Controleer dagelijks uw pols. Bel uw arts als deze hoger is dan de normale hartslag in rust van 60 tot 100 slagen per minuut. (Als u een harttransplantatie hebt gehad, kan uw hartslag in rust wel 110 tot 120 slagen per minuut zijn).

Bloedsuiker.

Houd uw bloedsuiker in de gaten als u een hoge bloedsuiker of diabetes hebt.

Medicijnen tegen afstoting kunnen een wisselwerking hebben met veel andere medicijnen of supplementen. Raadpleeg daarom uw arts of apotheker over veilige vrij verkrijgbare producten die u kunt innemen.

Medicijnen tegen afstoting verhogen het risico op gebitsproblemen. Deze omvatten:

  • Droge mond

  • Mondzweren

  • Vergroot tandvlees

  • Tumoren

  • Spruw (een gistinfectie)

Poets en flos je tanden elke dag. Kijk ook elke dag in uw mond en onder uw tong. Bel uw tandarts als u veranderingen of problemen opmerkt.

Een gezonde levensstijl aannemen

Een gezonde levensstijl is belangrijk voor iedereen. Maar het is vooral belangrijk na een orgaantransplantatie. Slechte leefgewoonten kunnen het risico op orgaanafstoting vergroten.

Zorg ervoor dat u ongezond gedrag zoals roken en overmatig drinken vermijdt. Omarm gezond gedrag zoals:

  • Een voedzaam dieet

  • Oefening

  • Stressmanagement

Uw transplantatiediëtist zal u tips geven voor het volgen van een gezond dieet. Deze kunnen zijn:

  • Eet vezelrijk voedsel zoals rauw fruit en groenten.

  • Verhoog het calciumgehalte door vetarme zuivelproducten te eten, groene bladgroenten te eten of calciumsupplementen te nemen (indien voorgeschreven door uw arts).

  • Eet minder zout, bewerkt voedsel en snacks.

  • Drink veel water (tenzij u wordt verteld om vloeistoffen te beperken).

  • Eet eiwitrijk voedsel zoals mager vlees, kip (zonder vel), vis, eieren, ongezouten noten en bonen.

  • Probeer in plaats van uw eten te bakken, braden, grillen, koken of stomen.
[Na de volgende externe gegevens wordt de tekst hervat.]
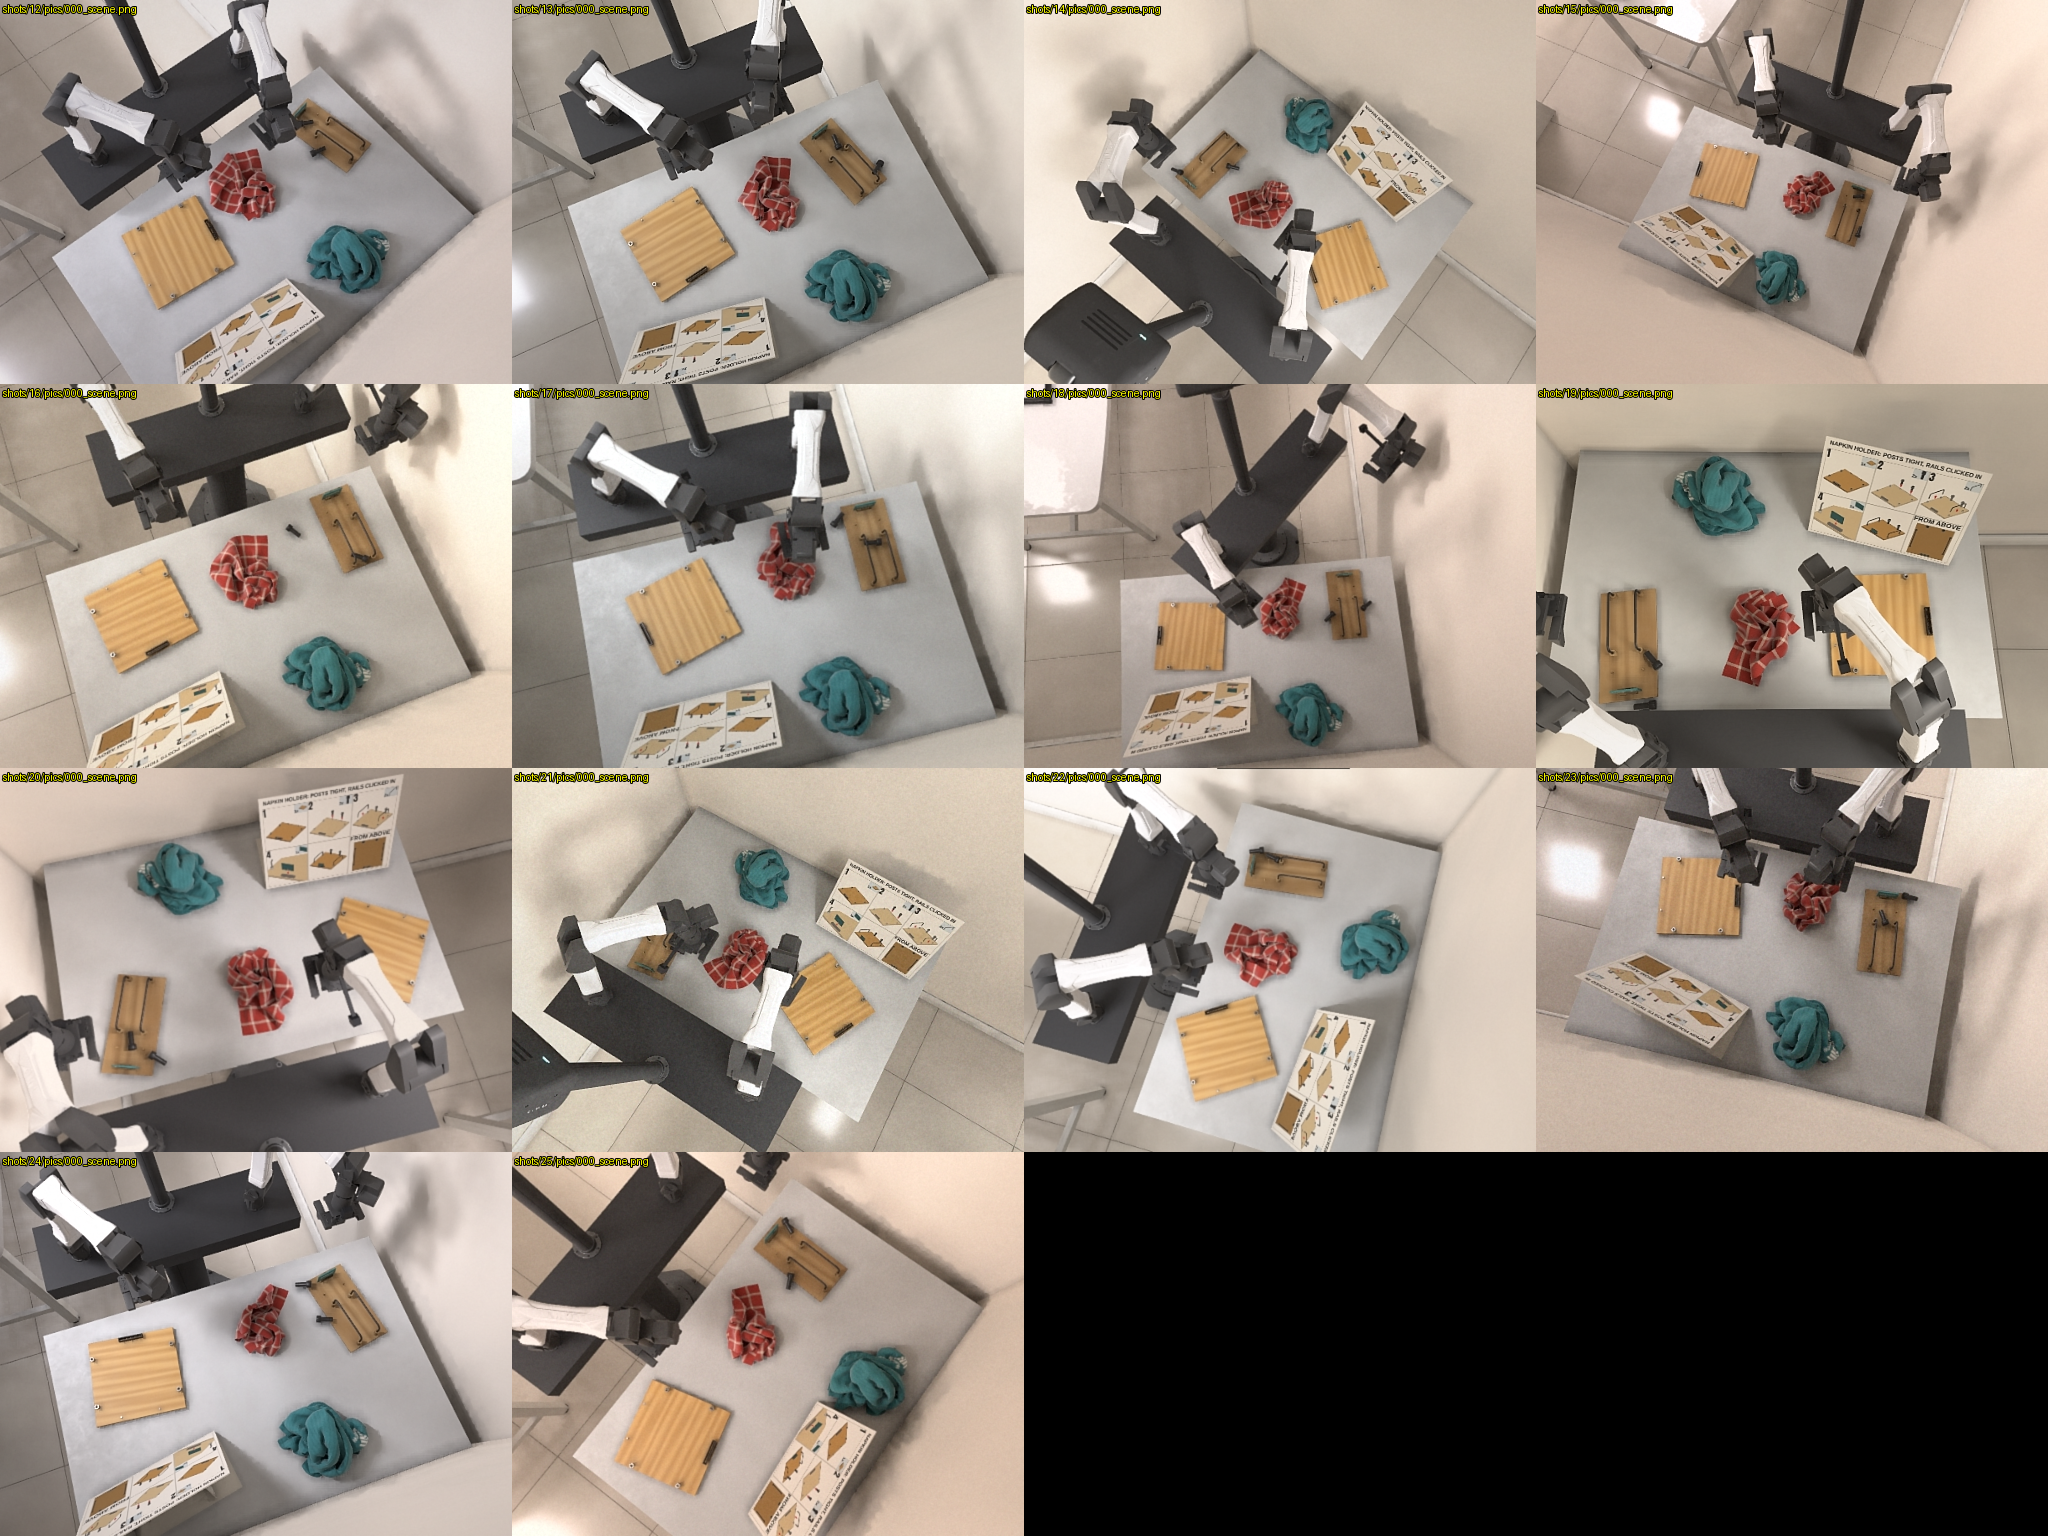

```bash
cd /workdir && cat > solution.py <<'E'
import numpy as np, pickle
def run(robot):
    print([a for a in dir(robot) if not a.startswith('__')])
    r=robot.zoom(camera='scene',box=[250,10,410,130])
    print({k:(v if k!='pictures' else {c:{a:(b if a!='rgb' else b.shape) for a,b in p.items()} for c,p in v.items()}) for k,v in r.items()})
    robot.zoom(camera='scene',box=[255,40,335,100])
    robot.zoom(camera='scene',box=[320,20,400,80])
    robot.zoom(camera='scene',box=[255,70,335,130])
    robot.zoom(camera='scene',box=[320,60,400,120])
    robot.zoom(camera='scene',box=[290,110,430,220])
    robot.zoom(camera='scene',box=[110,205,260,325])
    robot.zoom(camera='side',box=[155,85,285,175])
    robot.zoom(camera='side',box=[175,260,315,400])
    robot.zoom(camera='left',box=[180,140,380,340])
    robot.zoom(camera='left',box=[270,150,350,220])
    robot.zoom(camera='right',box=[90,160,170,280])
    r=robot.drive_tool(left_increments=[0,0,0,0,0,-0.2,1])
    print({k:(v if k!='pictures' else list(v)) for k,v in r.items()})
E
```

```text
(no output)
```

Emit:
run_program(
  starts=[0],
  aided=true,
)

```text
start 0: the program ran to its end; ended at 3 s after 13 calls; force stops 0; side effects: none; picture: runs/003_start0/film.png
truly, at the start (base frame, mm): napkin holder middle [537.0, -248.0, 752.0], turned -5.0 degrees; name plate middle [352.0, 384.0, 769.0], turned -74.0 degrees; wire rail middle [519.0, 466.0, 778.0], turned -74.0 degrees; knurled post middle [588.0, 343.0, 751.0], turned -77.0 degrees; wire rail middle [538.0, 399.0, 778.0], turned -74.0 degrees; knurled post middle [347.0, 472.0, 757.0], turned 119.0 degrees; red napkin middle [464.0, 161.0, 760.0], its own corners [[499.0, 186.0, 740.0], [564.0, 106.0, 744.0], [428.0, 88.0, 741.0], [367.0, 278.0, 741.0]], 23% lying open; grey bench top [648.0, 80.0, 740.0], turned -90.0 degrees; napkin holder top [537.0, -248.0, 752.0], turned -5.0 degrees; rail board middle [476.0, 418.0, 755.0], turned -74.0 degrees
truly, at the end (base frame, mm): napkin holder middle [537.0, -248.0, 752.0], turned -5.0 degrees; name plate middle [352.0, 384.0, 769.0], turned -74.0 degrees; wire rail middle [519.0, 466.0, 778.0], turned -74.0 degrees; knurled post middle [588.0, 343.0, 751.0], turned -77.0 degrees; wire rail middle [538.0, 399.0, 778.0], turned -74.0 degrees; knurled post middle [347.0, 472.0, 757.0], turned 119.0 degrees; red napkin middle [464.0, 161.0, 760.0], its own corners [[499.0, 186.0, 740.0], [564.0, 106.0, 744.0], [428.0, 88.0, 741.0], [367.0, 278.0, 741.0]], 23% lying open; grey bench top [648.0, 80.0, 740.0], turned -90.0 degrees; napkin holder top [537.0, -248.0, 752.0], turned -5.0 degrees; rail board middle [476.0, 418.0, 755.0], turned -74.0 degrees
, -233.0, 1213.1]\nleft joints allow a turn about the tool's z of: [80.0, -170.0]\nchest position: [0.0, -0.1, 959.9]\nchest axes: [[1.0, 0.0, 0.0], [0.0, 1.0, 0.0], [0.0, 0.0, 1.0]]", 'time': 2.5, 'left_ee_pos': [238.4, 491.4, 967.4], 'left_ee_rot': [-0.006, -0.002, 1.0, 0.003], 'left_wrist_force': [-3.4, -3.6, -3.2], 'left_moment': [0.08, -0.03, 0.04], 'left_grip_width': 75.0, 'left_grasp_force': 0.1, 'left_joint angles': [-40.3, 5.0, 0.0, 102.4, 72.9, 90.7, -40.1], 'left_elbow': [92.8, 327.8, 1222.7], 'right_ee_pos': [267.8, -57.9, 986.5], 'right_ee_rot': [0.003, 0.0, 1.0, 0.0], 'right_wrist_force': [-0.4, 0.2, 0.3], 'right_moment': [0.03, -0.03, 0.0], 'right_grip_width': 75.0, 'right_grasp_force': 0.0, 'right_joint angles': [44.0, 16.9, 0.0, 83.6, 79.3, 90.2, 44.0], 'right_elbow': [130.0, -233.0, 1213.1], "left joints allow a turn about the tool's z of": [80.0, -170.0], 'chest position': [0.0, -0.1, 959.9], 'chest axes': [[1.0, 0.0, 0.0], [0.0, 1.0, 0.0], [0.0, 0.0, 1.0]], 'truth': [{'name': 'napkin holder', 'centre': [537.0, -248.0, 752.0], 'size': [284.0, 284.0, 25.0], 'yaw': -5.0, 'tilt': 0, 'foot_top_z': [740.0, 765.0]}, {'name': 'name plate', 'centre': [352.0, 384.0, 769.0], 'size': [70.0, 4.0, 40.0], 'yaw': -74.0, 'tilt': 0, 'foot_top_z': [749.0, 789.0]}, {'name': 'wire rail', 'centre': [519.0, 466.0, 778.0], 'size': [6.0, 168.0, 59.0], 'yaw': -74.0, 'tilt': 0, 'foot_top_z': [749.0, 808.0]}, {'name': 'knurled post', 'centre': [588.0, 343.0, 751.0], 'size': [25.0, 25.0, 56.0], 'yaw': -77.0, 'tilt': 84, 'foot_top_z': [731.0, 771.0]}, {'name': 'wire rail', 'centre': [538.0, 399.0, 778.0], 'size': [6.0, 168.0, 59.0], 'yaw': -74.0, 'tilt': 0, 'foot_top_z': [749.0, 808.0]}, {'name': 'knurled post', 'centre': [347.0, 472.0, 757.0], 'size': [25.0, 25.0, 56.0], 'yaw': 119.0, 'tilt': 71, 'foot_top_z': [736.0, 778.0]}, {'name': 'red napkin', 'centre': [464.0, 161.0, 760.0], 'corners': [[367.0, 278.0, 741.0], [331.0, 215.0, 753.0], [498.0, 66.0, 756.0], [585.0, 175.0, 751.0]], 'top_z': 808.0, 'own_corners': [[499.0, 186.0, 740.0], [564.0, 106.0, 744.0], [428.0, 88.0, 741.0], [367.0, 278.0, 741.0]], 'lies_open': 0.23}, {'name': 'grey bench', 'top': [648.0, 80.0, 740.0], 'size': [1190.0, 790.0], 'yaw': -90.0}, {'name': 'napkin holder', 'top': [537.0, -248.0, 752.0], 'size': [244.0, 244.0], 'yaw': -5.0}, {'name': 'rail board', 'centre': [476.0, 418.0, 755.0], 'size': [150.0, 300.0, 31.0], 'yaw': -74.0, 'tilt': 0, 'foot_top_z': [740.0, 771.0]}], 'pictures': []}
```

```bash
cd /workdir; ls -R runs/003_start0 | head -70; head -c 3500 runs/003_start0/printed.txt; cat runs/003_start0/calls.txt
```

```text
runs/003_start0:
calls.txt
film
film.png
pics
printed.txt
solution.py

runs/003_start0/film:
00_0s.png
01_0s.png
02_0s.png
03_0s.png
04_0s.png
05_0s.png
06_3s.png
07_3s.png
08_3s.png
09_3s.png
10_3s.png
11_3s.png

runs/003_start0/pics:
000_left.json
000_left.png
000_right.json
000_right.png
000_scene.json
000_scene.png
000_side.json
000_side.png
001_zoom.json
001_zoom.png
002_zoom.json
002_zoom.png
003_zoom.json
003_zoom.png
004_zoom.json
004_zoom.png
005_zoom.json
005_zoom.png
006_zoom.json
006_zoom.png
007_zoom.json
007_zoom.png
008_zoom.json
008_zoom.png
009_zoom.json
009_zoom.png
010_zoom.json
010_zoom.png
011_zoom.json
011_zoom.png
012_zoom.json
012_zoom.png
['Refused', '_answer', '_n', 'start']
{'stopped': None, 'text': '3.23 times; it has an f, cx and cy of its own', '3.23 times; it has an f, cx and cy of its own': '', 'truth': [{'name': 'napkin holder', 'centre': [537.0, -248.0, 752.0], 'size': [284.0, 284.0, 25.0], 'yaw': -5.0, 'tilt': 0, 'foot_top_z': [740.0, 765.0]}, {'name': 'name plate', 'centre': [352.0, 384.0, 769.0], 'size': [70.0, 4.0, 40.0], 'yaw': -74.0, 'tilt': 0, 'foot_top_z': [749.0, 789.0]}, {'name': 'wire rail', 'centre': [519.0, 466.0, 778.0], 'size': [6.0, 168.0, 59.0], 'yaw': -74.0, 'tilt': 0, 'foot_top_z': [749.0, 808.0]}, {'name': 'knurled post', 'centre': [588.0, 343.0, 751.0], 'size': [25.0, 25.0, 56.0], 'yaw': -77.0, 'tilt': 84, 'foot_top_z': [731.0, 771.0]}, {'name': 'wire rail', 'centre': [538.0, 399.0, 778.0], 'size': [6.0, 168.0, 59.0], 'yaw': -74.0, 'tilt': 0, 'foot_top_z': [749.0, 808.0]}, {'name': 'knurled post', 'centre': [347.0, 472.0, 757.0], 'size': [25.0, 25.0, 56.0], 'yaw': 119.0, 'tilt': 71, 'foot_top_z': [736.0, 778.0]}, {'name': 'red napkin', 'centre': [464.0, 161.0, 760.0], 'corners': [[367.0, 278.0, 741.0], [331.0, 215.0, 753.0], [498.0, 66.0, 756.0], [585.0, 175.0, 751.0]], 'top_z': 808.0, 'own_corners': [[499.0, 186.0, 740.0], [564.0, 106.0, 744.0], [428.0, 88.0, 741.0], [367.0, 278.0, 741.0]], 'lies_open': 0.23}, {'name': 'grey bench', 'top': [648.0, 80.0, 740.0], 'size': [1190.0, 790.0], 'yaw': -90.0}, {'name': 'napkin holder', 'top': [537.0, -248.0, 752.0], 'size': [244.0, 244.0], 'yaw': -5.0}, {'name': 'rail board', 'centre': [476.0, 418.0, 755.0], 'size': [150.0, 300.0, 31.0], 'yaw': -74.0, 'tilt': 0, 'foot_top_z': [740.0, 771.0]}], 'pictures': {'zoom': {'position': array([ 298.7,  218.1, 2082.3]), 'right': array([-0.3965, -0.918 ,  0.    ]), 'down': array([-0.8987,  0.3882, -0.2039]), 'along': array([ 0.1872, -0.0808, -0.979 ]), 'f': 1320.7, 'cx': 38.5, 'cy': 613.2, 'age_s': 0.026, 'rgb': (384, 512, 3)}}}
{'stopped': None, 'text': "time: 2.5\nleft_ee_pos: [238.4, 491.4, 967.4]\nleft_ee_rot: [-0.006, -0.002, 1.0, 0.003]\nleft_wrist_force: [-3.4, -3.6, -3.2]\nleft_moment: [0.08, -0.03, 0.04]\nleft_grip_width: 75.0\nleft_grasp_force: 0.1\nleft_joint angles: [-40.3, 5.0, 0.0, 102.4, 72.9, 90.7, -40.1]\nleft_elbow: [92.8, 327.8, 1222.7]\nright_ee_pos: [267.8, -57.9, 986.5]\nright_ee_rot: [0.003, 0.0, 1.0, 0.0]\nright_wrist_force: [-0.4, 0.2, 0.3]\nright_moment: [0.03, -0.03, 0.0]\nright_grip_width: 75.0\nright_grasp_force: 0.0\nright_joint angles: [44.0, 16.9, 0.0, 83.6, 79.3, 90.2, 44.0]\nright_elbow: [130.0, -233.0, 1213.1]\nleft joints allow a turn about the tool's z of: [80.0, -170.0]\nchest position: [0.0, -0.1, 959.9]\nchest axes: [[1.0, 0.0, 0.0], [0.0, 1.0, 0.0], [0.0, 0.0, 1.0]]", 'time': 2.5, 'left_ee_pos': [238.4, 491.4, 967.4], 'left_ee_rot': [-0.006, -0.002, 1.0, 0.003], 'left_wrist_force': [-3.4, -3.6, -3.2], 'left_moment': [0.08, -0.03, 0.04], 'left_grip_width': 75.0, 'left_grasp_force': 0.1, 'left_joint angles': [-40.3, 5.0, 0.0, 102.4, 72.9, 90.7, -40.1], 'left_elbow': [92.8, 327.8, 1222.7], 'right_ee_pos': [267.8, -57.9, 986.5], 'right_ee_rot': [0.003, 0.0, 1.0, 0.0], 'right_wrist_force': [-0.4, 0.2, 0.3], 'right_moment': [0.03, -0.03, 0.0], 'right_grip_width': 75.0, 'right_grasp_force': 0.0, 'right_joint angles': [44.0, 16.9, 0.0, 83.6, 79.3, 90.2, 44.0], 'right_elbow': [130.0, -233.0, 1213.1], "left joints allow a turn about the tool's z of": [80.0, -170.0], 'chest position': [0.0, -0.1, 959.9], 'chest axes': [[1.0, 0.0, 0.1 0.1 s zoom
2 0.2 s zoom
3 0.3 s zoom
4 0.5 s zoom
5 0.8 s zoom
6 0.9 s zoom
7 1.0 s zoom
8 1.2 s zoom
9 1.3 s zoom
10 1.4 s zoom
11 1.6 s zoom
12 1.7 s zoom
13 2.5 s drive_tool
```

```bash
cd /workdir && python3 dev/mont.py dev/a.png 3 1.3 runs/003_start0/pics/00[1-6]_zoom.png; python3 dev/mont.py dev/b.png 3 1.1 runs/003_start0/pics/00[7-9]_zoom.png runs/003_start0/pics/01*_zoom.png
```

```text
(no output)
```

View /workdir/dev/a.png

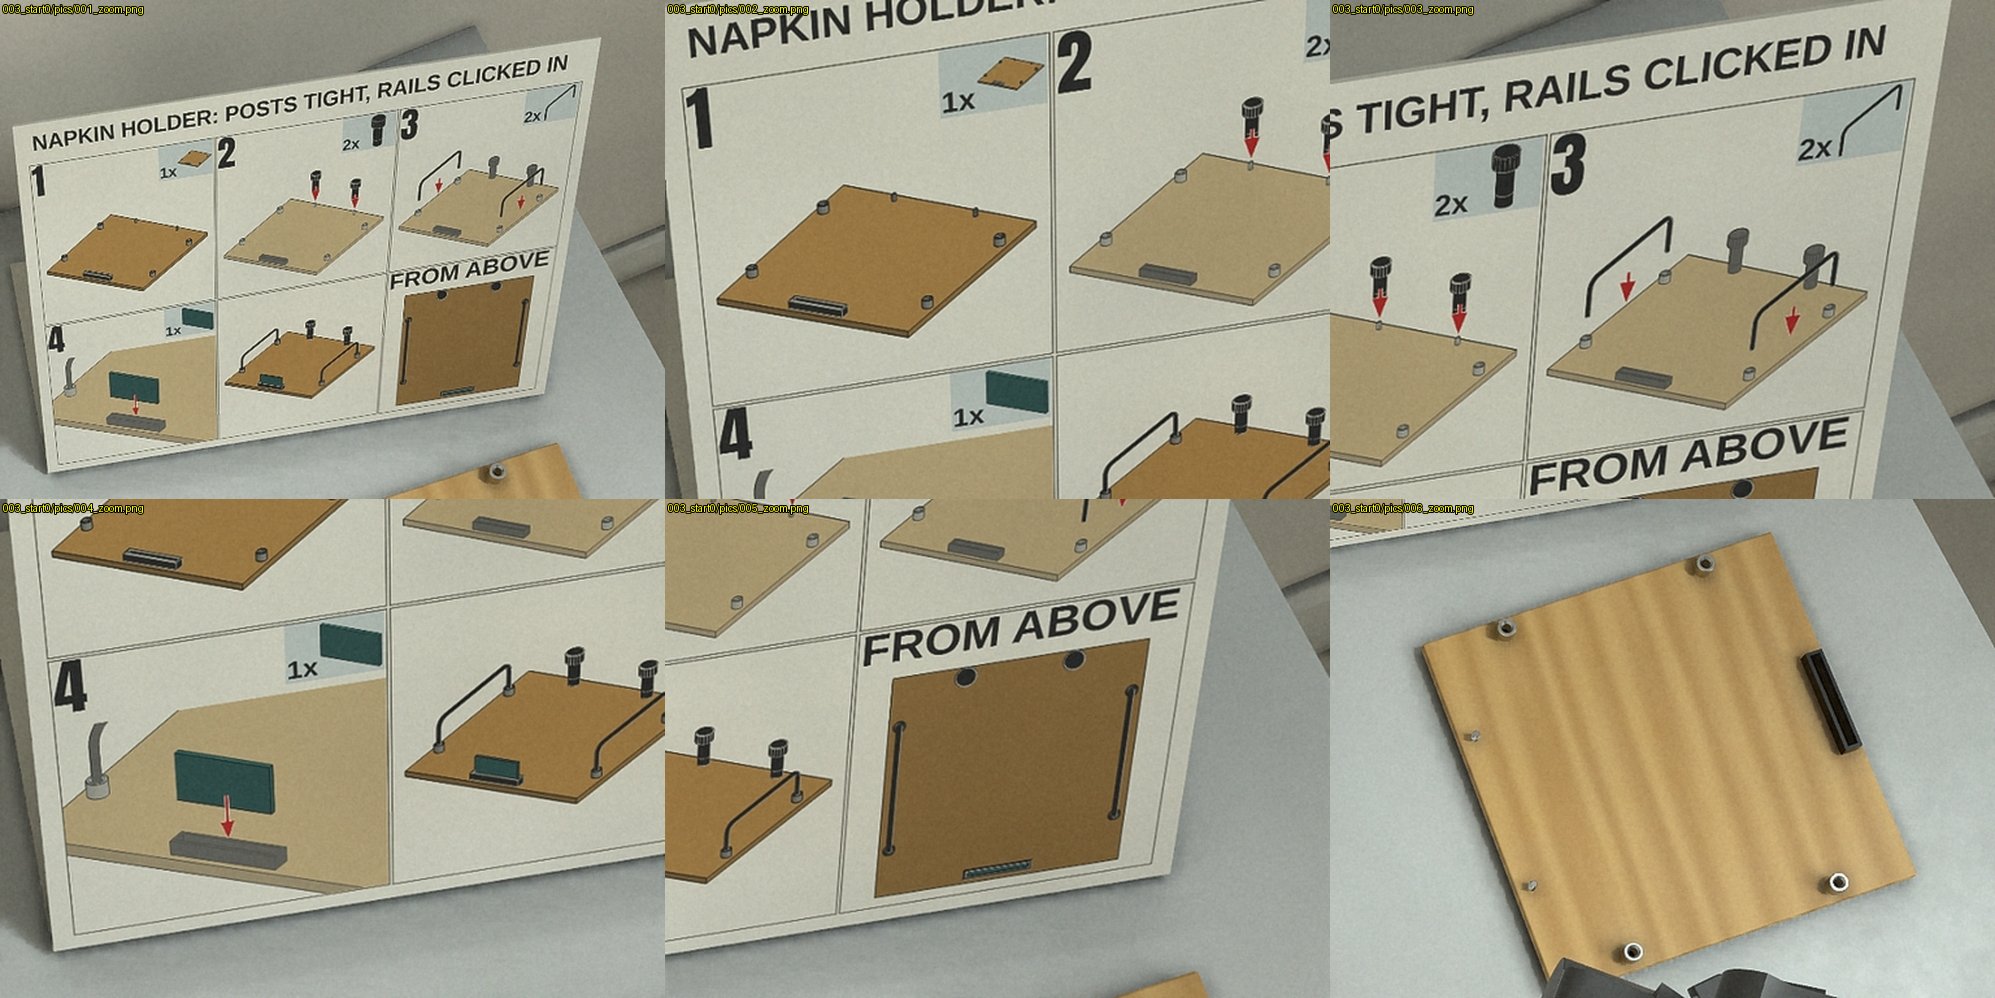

Na een orgaantransplantatie wordt de meeste patiënten aangeraden hun trainingsprogramma te beginnen met een weinig belastende activiteit zoals wandelen. U kunt dan geleidelijk de intensiteit van uw training verhogen met aerobe activiteiten zoals:

  • Fietsen

  • Joggen

  • Zwemmen

Weerstandsoefeningen met gewichten kunnen de kracht vergroten en botverlies helpen voorkomen. Rekoefeningen kunnen de spierspanning en flexibiliteit verhogen.

Het soort en de hoeveelheid oefeningen die u kunt doen na een orgaantransplantatie hangt af van uw leeftijd en algemene lichamelijke conditie. Het is dus belangrijk de aanbevelingen van uw transplantatieteam op te volgen.

Transplantatiepatiënten worden na de transplantatie geconfronteerd met allerlei gezondheidsproblemen. Het is niet ongewoon dat deze gezondheidsproblemen leiden tot stress. Goede rust en lichaamsbeweging kunnen helpen.